Su cuerpo tieso y sucio me ha seguido más allá de los cien metros de mi memoria de corto plazo. Me ha acompañado hasta mi casa. Me ha hecho hablar de él en la sobremesa. Me ha hecho ir ex profeso al lugar de la muerte a hacerle una foto para colgar en el blog junto a este texto. Me impresionó el gato muerto. Quizás no su muerte en sí, sino la persistencia de su cadáver en la carretera. He sido testigo involuntario de su entiesamiento y de su abandono.

(¿Ya lo vio usted? Si pasa por Las Amapolas, en dirección al Estadio Cuscatlán, lo encontrará a su mano izquierda, sobre la calle, junto al muro divisorio, bajo el puente del Venezuela.)

Presumo que ahí estará mañana y pasadomañana. Hasta convertirse en irregular hoja de papel color asfalto. Hasta desintegrarse y fundirse con la madre carretera. Pobre gato urbano que no alcanza la categoría de basura. Que algún día descanse en paz.

martes, febrero 05, 2008

Estás leyendo esto

María Tenorio

“aun lo que está usted haciendo en este momento –leer- no es, pese a la promesa de Valery-Larbaud, un acto impune.” Rosario Castellanos.

Estás leyendo esto. ¿Ves cómo las letras van desfilando ante tu vista? ¡Estás leyendo esto! Te vas llenando con las palabras que hormiguean sobre la superficie gris. Las palabras van invadiéndote, van distribuyéndose por tus miembros, por tus órganos; algunas ya querrán llegar hasta los dedos de tus pies, otras andan apenas revoloteando por tu nariz o la oreja derecha.

Estás leyendo esto y seguís haciéndolo, porque si solo pensaras que estás leyendo mientras no leés o si, al contrario, leyeras pensando solamente que pensás que estás leyendo pues entonces te recomendaría que fueras a ver a... vos ya sabés, una persona instruida en la ciencia de entender tu cuerpo y –si es que creés en eso– tu alma. Pero no es el caso, no, tranquilizate, estás leyendo esto. Los pies sobre la tierra, la mirada sobre la superficie de un monitor de computadora.

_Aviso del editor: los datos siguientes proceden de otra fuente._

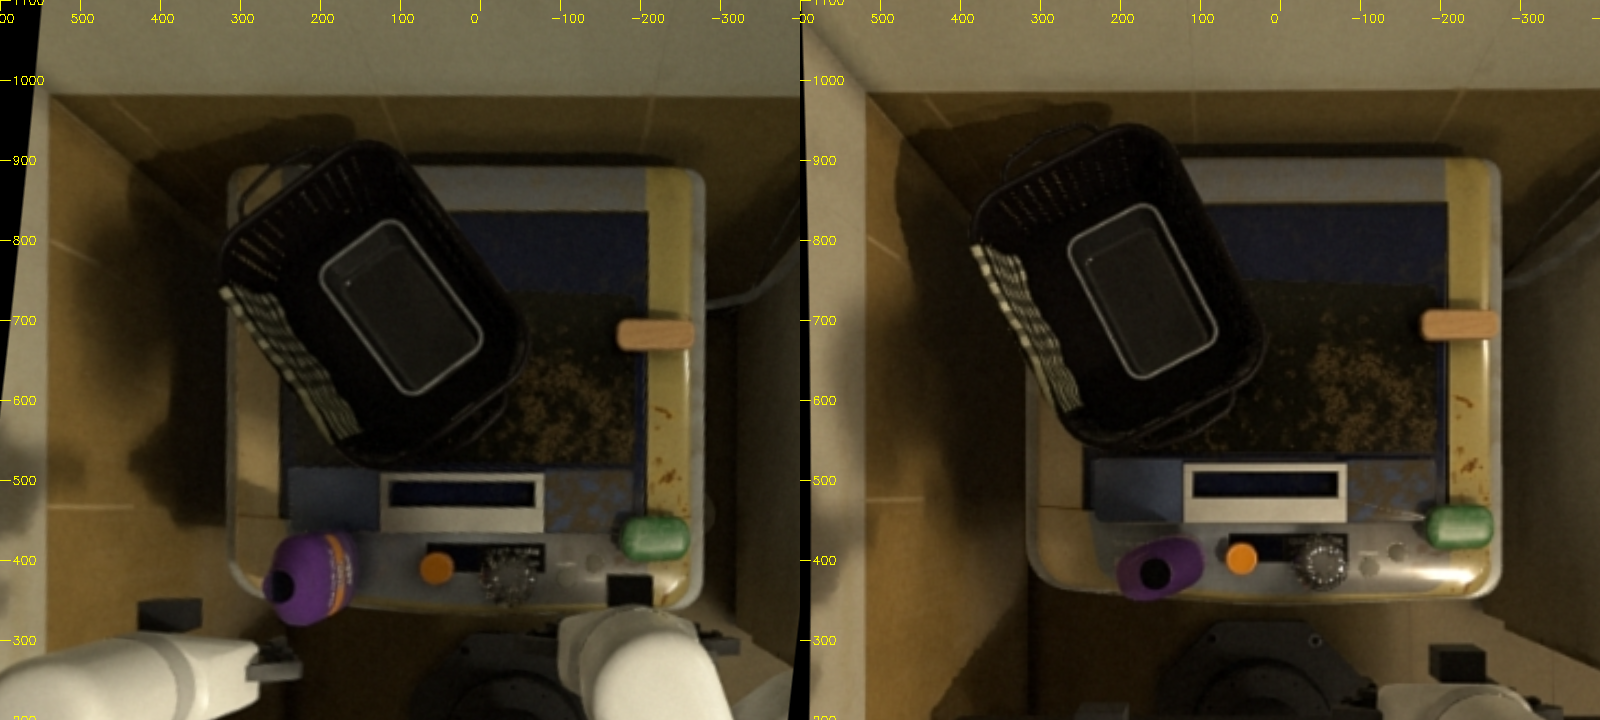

Tal vez no sea posible saber con certeza nada, ni siquiera la idea de Dios como sugiere Descartes ni mucho menos la idea para él tan clara y distinta de un yo pensante. El Descartes era demasiado... confiado en la correspondencia entre las palabras y las cosas, entre el lenguaje y la realidad. Sí, es bonito pensarlo, pero resulta irrealista o ingenuo... no sé, me cuesta encontrar palabras que me satisfagan porque estoy pensando en vos, en vos que estás leyendo esto y que no sabés a que atenerte, qué pensar sobre esto, por qué seguís leyéndolo, por qué has mantenido hasta ahora tu mirada fija y concentrada sobre las palabras que te interpelan (y ahora hablemos de prepotencia).

Lo que te quiero decir, después de tantas vueltas y rodeos, es que podés afirmar con toda contundencia que en este preciso momento estás leyendo esto. ¿No te da acaso cierta paz saber que hay, en este momento al menos, en este momento acaso, una verdad clara y distinta? ¡Estás leyendo esto!

Hace unos pocos minutos que estás leyendo esto y sí, es perfectamente razonable, te lo dice el papel –vos creele– que pensés que estás leyendo esto mientras tus ojos van siguiendo línea tras línea, en movimientos horizontales de izquierda a derecha que se repiten –se han repetido quizás sin que te dieras cuenta– y se repiten, ¡qué maravilla! ¡Es un lujo! No cualquiera se da ese lujo en estos días, te podés imaginar, de usar la vista para esto, para estar leyendo y, aquí no me malinterpretés, no me refiero a la maravilla de leer "esto" sino a la de "leer", aunque sea esto.